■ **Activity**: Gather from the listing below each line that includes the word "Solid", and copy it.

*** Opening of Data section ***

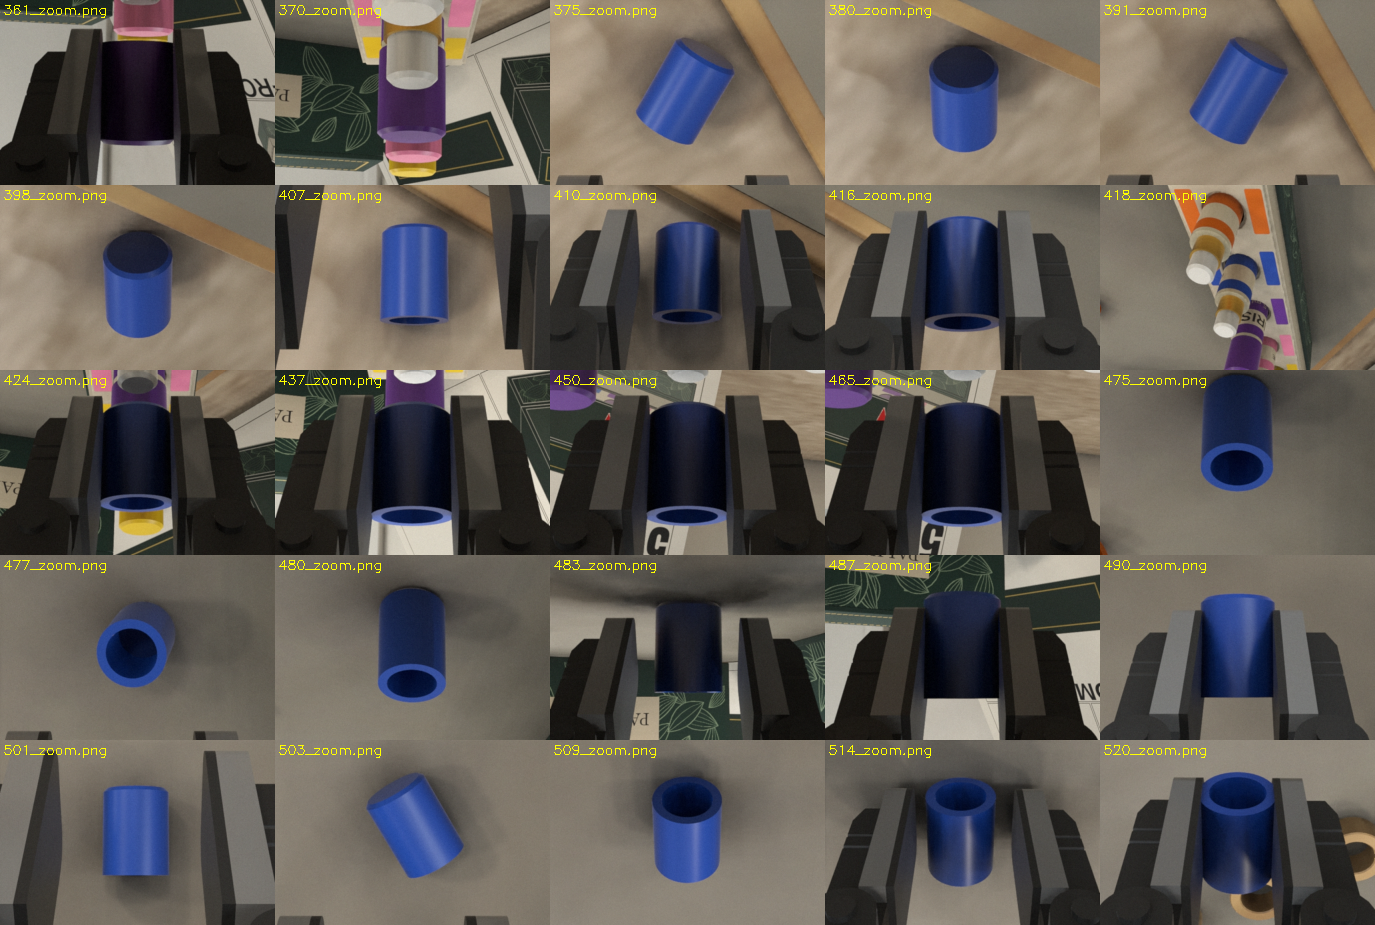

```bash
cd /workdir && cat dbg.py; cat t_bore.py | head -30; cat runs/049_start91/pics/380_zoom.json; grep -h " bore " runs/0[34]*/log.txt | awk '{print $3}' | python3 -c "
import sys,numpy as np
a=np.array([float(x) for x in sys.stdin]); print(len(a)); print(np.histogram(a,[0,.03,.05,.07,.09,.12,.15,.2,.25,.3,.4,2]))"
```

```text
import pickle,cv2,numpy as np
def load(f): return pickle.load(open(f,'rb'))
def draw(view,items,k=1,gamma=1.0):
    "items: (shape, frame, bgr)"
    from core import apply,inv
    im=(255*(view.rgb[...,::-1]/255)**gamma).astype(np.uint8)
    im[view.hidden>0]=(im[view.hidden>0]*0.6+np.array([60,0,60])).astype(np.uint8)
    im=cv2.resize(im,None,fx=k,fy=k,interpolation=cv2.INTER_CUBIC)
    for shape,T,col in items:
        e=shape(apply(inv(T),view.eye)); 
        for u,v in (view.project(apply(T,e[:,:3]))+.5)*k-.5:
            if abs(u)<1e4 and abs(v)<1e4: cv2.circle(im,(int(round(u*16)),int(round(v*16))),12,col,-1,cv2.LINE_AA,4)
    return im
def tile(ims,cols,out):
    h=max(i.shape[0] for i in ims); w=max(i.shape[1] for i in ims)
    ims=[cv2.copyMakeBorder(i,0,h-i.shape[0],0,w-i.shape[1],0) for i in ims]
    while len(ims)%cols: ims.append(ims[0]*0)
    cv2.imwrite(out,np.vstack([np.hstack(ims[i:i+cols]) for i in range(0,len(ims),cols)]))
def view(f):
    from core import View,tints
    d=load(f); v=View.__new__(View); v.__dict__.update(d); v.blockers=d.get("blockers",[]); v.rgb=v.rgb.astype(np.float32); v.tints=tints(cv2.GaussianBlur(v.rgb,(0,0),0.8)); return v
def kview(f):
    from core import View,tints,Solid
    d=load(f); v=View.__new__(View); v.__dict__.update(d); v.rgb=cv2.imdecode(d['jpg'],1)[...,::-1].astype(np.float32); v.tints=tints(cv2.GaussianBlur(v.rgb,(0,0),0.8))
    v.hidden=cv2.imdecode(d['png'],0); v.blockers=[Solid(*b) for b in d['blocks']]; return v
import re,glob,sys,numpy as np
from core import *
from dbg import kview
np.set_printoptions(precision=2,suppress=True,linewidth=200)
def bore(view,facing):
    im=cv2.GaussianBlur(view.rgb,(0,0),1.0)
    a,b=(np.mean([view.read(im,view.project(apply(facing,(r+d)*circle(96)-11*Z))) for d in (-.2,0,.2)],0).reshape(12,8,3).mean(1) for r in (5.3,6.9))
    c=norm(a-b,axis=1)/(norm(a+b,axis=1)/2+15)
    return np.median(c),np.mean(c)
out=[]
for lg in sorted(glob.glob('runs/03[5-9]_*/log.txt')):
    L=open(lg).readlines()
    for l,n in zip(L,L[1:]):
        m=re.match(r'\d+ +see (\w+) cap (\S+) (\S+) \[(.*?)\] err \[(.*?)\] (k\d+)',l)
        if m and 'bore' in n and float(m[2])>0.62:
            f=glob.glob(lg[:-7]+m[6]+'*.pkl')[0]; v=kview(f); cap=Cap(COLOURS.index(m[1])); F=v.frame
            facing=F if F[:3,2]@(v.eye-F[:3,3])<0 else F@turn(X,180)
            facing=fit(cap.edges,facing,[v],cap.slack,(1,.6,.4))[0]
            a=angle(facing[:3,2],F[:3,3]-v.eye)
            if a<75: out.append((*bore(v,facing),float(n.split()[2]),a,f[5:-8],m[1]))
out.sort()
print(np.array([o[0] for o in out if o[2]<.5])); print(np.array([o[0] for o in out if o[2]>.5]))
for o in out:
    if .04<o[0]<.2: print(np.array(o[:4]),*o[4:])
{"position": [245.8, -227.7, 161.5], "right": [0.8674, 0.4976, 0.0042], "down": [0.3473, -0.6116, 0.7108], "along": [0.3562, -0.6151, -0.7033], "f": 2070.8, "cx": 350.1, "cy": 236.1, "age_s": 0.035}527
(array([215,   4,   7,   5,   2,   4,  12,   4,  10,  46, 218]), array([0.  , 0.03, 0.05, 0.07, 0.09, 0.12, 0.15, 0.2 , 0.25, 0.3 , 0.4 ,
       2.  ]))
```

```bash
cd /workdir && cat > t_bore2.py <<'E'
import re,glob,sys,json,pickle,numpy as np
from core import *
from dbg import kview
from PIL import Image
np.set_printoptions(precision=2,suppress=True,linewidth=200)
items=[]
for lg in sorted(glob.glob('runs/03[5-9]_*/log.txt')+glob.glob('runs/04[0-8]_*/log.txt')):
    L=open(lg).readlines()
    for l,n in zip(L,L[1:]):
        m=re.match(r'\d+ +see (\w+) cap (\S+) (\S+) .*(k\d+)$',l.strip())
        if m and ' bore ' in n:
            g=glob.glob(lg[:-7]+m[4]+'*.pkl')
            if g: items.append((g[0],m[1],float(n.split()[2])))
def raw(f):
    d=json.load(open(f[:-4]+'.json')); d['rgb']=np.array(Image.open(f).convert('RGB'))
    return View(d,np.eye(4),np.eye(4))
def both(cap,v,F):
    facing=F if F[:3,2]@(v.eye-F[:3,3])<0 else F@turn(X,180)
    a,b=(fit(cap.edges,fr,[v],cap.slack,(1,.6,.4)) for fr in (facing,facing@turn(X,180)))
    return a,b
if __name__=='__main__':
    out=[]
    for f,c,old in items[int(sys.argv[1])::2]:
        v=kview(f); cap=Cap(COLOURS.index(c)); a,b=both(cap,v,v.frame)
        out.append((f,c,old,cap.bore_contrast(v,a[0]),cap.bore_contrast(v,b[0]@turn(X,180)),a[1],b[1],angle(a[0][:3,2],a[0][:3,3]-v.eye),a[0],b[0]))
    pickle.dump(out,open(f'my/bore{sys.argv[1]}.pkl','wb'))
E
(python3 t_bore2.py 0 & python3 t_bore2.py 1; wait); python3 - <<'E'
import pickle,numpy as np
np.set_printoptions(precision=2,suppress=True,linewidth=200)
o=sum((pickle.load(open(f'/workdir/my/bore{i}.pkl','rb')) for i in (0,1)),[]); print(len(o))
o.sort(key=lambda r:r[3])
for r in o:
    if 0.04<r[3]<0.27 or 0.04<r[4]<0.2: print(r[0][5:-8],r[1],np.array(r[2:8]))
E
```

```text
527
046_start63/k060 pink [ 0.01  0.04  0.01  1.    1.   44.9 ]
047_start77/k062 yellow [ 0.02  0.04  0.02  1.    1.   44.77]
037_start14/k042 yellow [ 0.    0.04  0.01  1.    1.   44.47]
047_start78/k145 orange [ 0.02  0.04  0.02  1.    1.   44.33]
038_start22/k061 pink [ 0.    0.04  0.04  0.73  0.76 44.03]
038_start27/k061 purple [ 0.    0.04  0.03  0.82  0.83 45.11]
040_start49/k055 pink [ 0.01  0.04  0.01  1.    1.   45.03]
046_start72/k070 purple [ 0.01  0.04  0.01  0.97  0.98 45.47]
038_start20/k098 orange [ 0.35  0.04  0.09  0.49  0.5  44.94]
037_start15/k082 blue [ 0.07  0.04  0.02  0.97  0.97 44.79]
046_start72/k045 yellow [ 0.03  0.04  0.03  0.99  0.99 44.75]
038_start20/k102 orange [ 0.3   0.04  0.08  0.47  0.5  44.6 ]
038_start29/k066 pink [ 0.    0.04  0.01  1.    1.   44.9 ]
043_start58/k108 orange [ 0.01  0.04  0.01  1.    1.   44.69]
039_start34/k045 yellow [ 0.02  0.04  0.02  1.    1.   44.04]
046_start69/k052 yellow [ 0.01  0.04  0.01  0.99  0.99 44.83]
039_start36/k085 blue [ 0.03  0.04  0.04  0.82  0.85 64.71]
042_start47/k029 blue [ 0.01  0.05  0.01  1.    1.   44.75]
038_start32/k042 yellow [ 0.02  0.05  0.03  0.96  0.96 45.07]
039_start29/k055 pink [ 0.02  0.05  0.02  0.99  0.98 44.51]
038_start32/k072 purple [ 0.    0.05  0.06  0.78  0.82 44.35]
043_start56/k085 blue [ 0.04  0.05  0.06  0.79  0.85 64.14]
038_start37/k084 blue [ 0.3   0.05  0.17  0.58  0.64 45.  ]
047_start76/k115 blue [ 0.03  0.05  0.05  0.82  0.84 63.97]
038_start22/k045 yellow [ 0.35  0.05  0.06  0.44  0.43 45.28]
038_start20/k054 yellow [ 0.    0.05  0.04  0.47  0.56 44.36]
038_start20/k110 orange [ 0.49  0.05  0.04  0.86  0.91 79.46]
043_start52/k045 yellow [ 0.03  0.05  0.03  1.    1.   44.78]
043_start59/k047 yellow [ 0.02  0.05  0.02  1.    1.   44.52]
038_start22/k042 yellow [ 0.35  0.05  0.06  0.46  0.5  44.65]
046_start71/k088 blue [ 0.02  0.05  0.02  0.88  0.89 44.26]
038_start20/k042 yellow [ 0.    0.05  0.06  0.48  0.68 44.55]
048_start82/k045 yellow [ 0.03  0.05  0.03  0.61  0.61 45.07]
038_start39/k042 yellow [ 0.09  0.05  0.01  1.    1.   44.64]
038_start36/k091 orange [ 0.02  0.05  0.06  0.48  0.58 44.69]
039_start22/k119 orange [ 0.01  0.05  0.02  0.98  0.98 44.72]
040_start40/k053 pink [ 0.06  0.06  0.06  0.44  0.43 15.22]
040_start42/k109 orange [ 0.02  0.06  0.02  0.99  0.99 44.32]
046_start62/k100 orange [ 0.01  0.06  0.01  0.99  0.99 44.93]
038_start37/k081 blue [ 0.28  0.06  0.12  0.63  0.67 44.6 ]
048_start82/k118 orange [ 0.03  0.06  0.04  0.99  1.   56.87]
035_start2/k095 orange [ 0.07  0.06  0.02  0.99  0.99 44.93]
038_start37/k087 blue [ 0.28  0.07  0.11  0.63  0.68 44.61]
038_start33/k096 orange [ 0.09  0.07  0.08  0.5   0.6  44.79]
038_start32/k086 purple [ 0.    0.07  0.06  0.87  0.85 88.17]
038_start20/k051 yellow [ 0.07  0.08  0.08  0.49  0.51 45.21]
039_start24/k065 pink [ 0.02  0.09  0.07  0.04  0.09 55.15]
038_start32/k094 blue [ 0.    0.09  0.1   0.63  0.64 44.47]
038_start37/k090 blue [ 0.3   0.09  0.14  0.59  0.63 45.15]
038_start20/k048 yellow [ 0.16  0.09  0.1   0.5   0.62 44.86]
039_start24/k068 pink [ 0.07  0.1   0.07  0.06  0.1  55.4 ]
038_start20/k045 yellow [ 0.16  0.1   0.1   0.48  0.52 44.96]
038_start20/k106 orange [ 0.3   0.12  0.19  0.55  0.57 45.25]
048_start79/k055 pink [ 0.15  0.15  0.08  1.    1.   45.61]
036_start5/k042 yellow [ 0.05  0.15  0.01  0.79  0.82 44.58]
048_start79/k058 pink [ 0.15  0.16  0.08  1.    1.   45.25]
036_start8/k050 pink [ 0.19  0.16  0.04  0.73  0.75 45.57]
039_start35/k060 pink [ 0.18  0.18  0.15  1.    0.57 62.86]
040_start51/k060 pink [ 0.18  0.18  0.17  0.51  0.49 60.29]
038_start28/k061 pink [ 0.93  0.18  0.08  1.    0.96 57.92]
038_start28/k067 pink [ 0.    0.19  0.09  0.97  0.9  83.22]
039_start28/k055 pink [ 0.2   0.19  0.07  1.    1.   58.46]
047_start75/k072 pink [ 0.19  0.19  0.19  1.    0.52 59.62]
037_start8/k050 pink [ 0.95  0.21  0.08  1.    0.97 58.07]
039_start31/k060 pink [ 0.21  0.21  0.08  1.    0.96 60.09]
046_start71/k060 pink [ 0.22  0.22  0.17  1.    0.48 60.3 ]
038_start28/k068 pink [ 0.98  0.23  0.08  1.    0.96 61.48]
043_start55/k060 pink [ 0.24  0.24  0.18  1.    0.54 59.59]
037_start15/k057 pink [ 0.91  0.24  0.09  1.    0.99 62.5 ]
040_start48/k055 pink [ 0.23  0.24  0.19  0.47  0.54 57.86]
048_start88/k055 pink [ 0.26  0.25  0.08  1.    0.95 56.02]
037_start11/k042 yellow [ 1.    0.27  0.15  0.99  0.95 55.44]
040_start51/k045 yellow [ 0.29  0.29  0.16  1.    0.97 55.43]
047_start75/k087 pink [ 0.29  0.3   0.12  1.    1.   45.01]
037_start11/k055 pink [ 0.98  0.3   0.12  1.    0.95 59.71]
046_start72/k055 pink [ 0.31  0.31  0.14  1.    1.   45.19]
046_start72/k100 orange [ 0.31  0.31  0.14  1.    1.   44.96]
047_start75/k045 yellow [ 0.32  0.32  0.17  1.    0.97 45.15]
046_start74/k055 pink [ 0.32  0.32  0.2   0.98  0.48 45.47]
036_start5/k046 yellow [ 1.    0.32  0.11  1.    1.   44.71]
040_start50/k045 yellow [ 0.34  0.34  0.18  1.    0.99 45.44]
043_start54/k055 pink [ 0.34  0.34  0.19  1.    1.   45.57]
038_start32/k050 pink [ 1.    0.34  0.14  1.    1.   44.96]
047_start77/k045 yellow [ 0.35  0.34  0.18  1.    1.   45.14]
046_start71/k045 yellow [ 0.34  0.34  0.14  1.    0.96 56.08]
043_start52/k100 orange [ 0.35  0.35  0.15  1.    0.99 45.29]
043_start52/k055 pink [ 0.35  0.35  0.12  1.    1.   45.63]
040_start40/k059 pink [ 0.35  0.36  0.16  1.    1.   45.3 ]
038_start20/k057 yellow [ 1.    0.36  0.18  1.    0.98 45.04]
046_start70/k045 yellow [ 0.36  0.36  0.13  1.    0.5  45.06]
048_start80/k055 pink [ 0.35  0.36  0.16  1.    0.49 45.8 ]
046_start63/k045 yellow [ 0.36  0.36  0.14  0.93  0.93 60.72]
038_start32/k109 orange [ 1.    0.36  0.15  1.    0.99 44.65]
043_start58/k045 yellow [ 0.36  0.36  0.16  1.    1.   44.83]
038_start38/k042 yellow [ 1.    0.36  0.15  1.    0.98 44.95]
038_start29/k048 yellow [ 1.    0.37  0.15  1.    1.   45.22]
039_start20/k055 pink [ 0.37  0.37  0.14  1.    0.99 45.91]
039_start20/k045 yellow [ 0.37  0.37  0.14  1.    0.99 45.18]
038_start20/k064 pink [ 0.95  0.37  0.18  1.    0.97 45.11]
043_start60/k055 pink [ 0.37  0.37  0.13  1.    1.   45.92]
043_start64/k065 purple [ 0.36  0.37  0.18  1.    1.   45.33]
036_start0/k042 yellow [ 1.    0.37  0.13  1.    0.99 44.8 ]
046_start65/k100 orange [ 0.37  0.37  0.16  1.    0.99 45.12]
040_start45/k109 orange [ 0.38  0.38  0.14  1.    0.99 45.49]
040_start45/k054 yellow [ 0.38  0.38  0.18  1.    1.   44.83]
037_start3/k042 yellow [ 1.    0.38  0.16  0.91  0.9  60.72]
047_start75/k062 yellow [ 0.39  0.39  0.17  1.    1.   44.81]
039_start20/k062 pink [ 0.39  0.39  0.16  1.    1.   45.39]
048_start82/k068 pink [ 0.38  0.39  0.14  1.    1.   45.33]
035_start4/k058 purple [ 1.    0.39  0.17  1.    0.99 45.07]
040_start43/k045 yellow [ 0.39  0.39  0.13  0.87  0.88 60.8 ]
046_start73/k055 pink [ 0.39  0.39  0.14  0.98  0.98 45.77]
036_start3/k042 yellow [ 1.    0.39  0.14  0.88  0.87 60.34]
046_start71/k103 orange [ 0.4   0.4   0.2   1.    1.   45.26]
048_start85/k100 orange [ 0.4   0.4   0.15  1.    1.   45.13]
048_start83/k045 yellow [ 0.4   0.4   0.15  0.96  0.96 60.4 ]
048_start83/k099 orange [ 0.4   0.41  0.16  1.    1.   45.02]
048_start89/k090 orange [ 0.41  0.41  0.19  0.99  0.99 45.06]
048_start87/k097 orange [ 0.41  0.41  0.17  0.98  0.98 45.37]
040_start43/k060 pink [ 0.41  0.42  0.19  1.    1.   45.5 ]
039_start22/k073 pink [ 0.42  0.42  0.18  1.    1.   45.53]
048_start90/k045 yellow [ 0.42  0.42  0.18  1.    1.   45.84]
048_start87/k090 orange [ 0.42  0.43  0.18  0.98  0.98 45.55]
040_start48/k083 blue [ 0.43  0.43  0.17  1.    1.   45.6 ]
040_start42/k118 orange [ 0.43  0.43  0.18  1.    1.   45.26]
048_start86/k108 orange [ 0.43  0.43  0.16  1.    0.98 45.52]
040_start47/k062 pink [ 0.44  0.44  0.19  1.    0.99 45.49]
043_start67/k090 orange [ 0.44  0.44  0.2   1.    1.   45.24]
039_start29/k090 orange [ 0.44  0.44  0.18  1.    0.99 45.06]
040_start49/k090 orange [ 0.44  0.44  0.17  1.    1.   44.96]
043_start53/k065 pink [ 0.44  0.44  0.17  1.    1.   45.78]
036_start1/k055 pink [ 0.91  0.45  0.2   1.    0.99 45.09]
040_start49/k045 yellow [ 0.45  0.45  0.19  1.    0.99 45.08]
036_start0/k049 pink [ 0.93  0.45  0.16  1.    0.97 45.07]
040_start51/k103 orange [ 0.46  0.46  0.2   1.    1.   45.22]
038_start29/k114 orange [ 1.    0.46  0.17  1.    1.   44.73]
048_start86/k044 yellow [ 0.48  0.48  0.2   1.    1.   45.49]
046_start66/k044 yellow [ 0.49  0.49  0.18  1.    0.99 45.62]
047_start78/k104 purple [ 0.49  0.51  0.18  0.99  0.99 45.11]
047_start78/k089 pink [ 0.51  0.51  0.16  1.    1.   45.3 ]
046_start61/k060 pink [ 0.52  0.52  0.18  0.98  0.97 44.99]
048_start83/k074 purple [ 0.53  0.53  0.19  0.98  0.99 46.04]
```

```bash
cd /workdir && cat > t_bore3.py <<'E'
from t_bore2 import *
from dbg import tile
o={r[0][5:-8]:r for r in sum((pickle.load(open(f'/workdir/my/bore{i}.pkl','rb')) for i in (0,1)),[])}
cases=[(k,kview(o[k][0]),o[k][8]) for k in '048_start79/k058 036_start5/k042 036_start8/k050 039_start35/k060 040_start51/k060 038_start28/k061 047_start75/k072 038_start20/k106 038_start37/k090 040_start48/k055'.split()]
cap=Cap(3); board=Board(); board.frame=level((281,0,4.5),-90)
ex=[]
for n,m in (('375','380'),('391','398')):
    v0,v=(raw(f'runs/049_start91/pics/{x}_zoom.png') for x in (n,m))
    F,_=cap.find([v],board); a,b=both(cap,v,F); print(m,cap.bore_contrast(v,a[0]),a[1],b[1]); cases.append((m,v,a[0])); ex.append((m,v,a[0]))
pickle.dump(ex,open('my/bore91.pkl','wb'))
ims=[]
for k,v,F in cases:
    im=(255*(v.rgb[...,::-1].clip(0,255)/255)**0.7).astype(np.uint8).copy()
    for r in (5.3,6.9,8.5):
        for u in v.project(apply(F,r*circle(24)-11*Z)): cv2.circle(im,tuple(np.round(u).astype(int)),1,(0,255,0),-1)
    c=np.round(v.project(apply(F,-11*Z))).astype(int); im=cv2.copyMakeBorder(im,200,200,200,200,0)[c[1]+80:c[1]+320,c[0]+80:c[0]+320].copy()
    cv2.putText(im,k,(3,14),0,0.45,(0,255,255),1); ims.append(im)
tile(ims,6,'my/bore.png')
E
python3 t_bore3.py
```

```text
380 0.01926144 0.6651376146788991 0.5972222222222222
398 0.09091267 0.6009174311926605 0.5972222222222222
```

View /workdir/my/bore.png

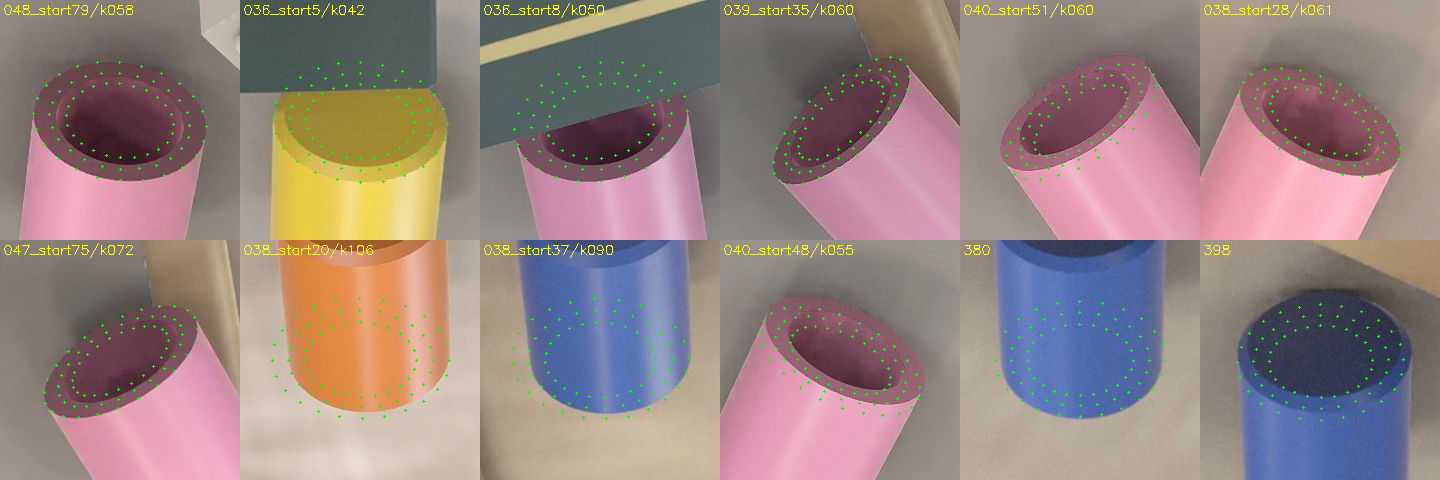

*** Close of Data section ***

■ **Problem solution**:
    from core import View,tints,Solid
    v.hidden=cv2.imdecode(d['png'],0); v.blockers=[Solid(*b) for b in d['blocks']]; return v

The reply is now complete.